Every Halloween, we make something delectable with apples, often caramel apples, and it has become a yearly tradition. But this year, we thought we would switch it up! We made the most delicious, good old fashioned candy apples, that have a nice, crunchy candy coating, but not overly sticky, so no breaking or ripping out any teeth here!!
Candy apples originated in New Jersey in 1908 as a sweet and spicy confection displayed in candy maker’s William W. Kolb’s candy store window at Christmas to showcase his cinnamon candies, but soon became a popular item that sold for 5 cents each. Candy apples became fashionable to hand out at Halloween time in the early 1900’s. Though we may not hand out candy apples at Halloween anymore, they still make a delicious treat!
I changed up my recipe from 20 years ago, omitting the cinnamon flavor and red dye. Instead I added vanilla and they taste amazing!! The candy ended up looking and tasting a little like caramel but the yummy, light candy coating added a sweetness to the apples. Super delicious!
You definitely need to work quickly because it hardens fast! Well, actually the sugar turns to brittle stage, making it impossible to keep dipping apples. We ended up with extra candy, so I spread it on parchment and once it completely hardened, we smashed it and ate it like caramels and even put it on hot cocoa bombs which was also yummy!!
Let’s get started!
Before we start, lets prep our apples. Once the candy is ready, we need to work quickly!
Add sugar and butter to saucepan.
Add vinegar, vanilla and boiling water.
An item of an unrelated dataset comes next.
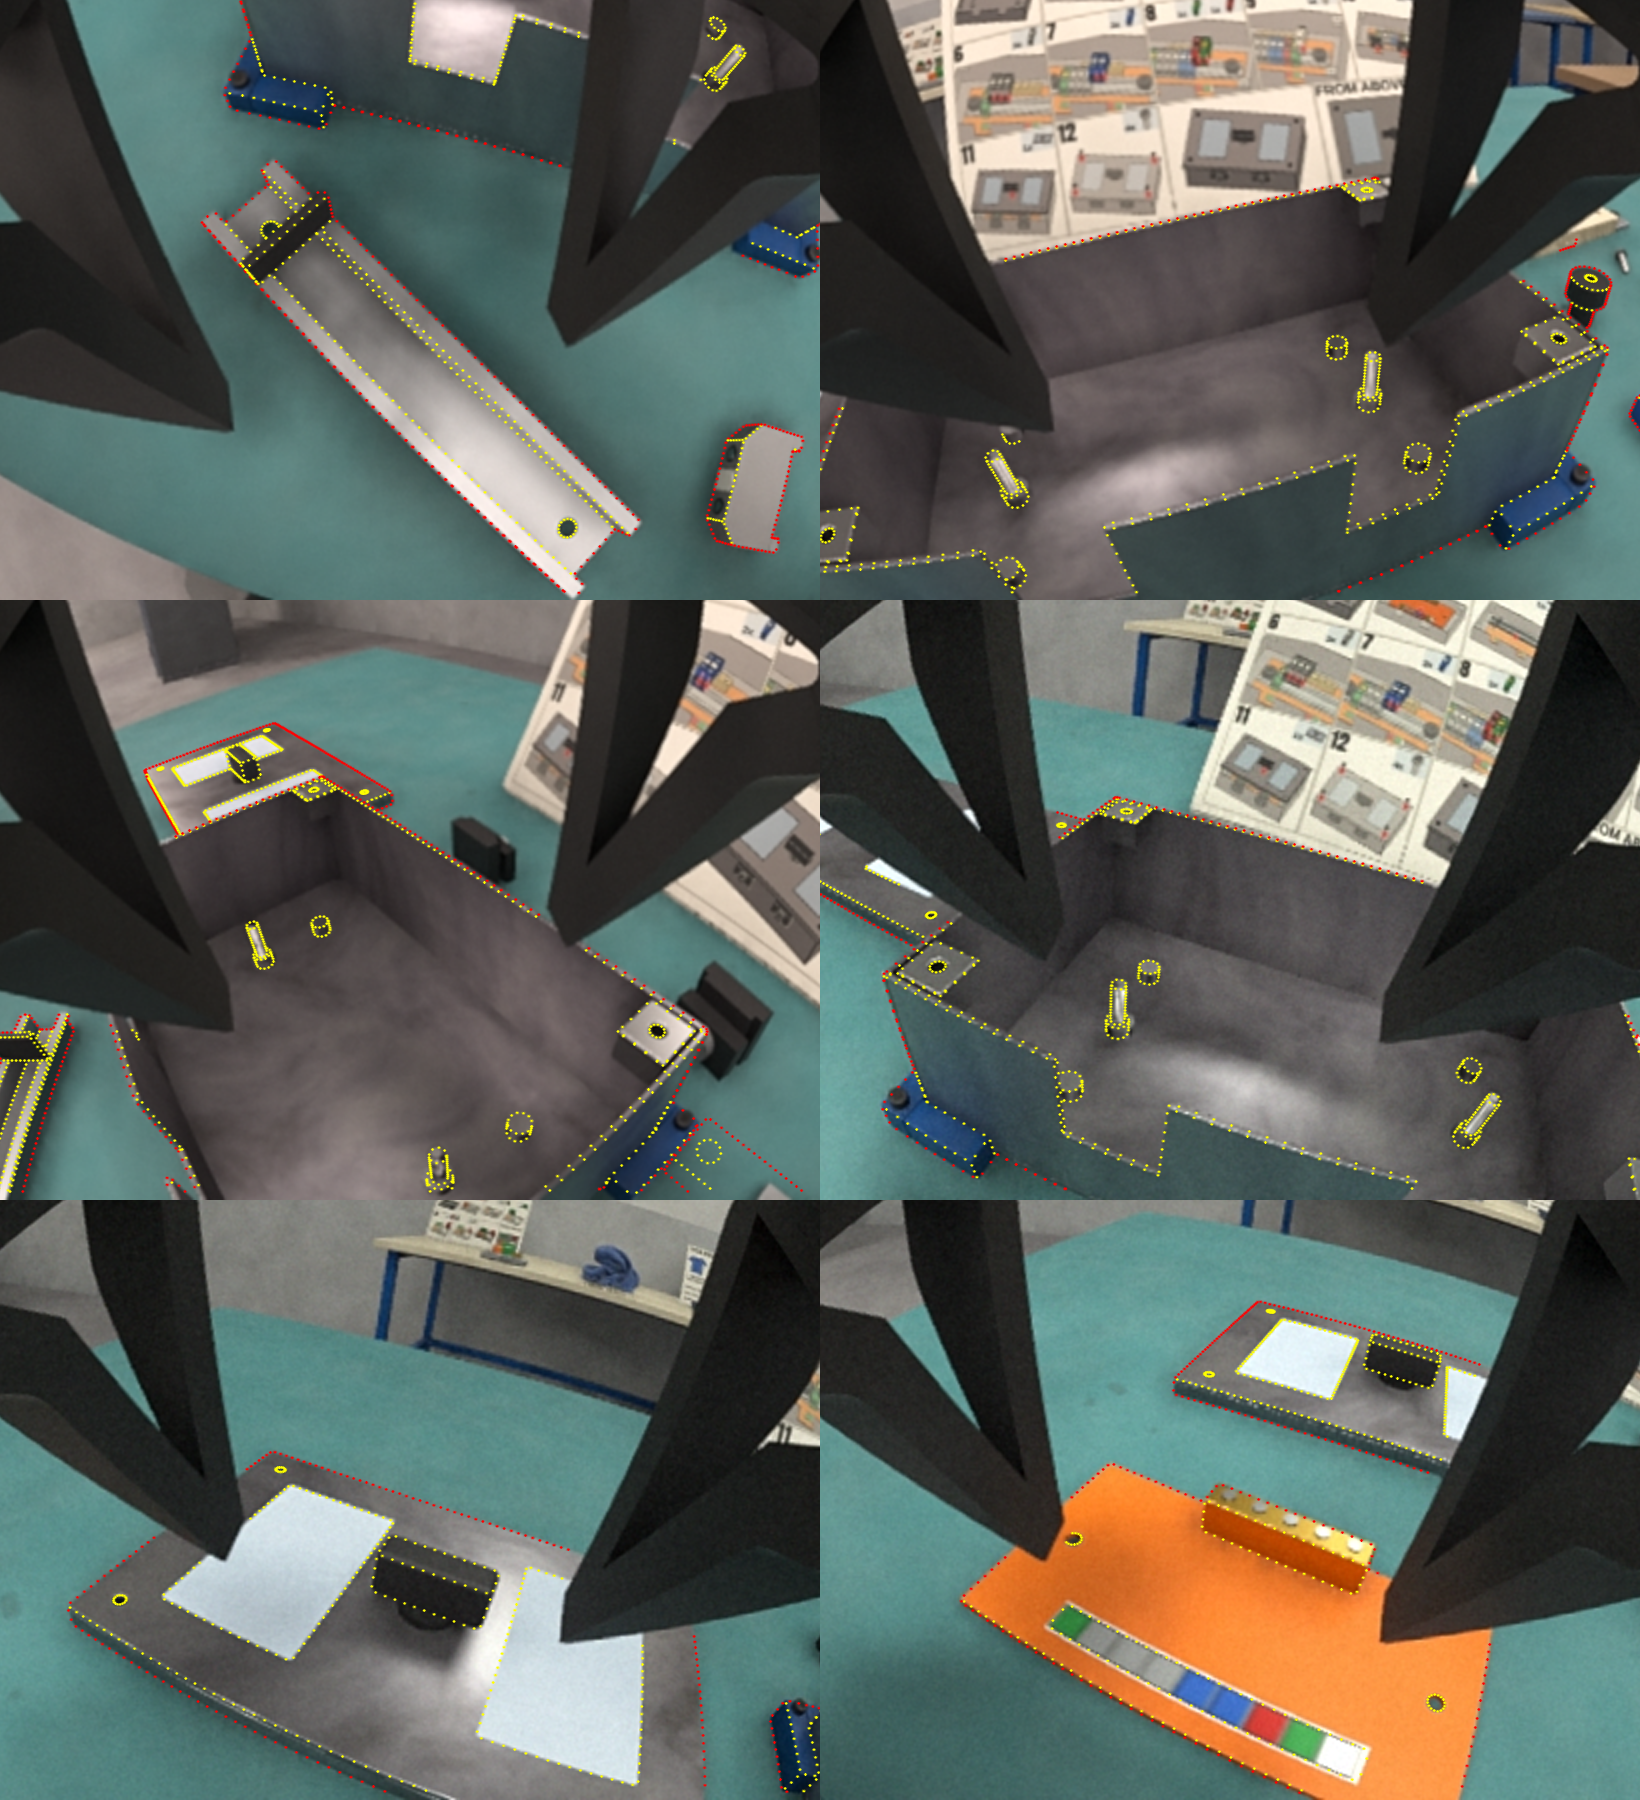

Add food coloring if you are using.
Cook over low heat until sugar dissolves.
Once mixture appears as pictured below, turn heat to medium-high and bring to a boil without stirring.
After 3 minutes, the mixture looks like this. Cook for about 10 minutes.
We want to bring our sugar mixture to hard-crack stage, 290-310 degrees on a candy thermometer. After 12 minutes, our mixture looks like the picture below.
If you do not have a candy thermometer, we can easily test our mixture by dropping it into ice water. I never use a thermometer anymore because when I did, my mixture was always hotter than the thermometer read and I have ruined several batches of homemade candy!! Instead, I test it by dropping it in water and go by those stages instead.
Put some sugar mixture in ice water, if you can roll it and it balls up, its soft stage and for candy apples, it needs to boil longer. If when you drizzle the sugar mixture into the ice water and it goes hard and snaps or breaks easily, its ready.
Time to dip the apples! Swirl the apples quickly and then dunk into ice water and place on parchment paper. You need to work quickly because the sugar mixture will set fast!
Let the candy harden and set on the apples.
Once the apples have set, you can place them in muffin liners, place in a bag and tie with a ribbon if you like — perfect for sharing with friends and family on Halloween!
Old Fashioned Candy Apples
4 cups granulated sugar
1 cup butter
1/4 cup vinegar
1 tbsp vanilla
1/4 cup boiling water
1/2 tsp food coloring if using
10 apples
Place sticks into apples and set aside.
Combine sugar, butter, vinegar and water in saucepan. Add food coloring if you are using. Cook over low heat until sugar is dissolved, stirring occasionally. Bring to a boil over medium-high heat until mixture reaches hard-crack stage, 290-310 degrees on a candy thermometer or once a spoonful drizzled into ice water easily cracks. Work quickly dipping apples. Then dip into ice water and set on parchment until finished. Set each apple on a muffin liner and place in a bag and tie with ribbon to share. If keeping for yourself, leave on a baking tray as covering will cause the candy apple to sweat.
Mixture will harden quickly and become quite brittle and you will no longer be able to dip apples, but works great as a candy.
Old Fashioned Cinnamon Candy Apples
4 cups granulated sugar
1 cup butter
1/4 cup vinegar
1/4 cup boiling water
1/2 tsp food coloring if using
1/4 cup red cinnamon candies
10 apples
Place sticks into apples and set aside.
Combine sugar, butter, vinegar and water in saucepan. Add food coloring if you are using. Cook over low heat until sugar is dissolved, stirring occasionally. Bring to a boil over medium-high heat until mixture reaches hard-crack stage, 290-310 degrees on a candy thermometer or once a spoonful drizzled into ice water easily cracks. Add cinnamon candies and stir. Work quickly dipping apples. Then dip into ice water and set on parchment until finished. Set each apple on a muffin liner and place in a bag and tie with ribbon to share. If keeping for yourself, leave on a baking tray as covering will cause the candy apple to sweat.